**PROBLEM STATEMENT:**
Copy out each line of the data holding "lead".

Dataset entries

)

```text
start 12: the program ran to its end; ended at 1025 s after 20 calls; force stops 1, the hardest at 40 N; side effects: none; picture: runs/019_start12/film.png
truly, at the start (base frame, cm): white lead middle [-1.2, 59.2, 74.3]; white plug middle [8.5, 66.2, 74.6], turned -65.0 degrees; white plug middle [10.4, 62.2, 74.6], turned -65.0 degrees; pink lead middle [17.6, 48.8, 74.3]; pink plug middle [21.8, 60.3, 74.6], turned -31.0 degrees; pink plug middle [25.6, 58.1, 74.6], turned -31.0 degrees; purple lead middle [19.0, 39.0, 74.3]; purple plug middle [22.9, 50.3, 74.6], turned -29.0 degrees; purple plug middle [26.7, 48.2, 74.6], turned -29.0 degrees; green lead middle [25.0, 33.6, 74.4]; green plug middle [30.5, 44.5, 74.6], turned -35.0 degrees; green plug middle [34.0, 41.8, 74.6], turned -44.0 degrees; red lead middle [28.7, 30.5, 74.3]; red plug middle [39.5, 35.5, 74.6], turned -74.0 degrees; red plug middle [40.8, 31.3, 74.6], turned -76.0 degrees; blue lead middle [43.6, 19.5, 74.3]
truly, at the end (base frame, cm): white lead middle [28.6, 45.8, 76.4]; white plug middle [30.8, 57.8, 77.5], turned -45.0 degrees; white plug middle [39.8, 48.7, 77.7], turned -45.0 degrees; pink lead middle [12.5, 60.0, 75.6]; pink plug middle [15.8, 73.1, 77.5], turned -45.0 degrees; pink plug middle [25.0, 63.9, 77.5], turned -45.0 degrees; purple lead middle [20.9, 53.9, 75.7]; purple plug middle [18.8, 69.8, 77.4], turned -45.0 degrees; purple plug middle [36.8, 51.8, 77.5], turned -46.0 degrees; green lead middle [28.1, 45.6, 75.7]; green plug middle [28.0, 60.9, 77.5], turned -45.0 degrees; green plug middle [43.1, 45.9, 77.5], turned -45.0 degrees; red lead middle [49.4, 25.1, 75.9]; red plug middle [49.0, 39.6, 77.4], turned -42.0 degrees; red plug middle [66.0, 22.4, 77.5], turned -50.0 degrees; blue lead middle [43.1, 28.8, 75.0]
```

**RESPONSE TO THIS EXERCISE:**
truly, at the start (base frame, cm): white lead middle [-1.2, 59.2, 74.3]; white plug middle [8.5, 66.2, 74.6], turned -65.0 degrees; white plug middle [10.4, 62.2, 74.6], turned -65.0 degrees; pink lead middle [17.6, 48.8, 74.3]; pink plug middle [21.8, 60.3, 74.6], turned -31.0 degrees; pink plug middle [25.6, 58.1, 74.6], turned -31.0 degrees; purple lead middle [19.0, 39.0, 74.3]; purple plug middle [22.9, 50.3, 74.6], turned -29.0 degrees; purple plug middle [26.7, 48.2, 74.6], turned -29.0 degrees; green lead middle [25.0, 33.6, 74.4]; green plug middle [30.5, 44.5, 74.6], turned -35.0 degrees; green plug middle [34.0, 41.8, 74.6], turned -44.0 degrees; red lead middle [28.7, 30.5, 74.3]; red plug middle [39.5, 35.5, 74.6], turned -74.0 degrees; red plug middle [40.8, 31.3, 74.6], turned -76.0 degrees; blue lead middle [43.6, 19.5, 74.3]
truly, at the end (base frame, cm): white lead middle [28.6, 45.8, 76.4]; white plug middle [30.8, 57.8, 77.5], turned -45.0 degrees; white plug middle [39.8, 48.7, 77.7], turned -45.0 degrees; pink lead middle [12.5, 60.0, 75.6]; pink plug middle [15.8, 73.1, 77.5], turned -45.0 degrees; pink plug middle [25.0, 63.9, 77.5], turned -45.0 degrees; purple lead middle [20.9, 53.9, 75.7]; purple plug middle [18.8, 69.8, 77.4], turned -45.0 degrees; purple plug middle [36.8, 51.8, 77.5], turned -46.0 degrees; green lead middle [28.1, 45.6, 75.7]; green plug middle [28.0, 60.9, 77.5], turned -45.0 degrees; green plug middle [43.1, 45.9, 77.5], turned -45.0 degrees; red lead middle [49.4, 25.1, 75.9]; red plug middle [49.0, 39.6, 77.4], turned -42.0 degrees; red plug middle [66.0, 22.4, 77.5], turned -50.0 degrees; blue lead middle [43.1, 28.8, 75.0]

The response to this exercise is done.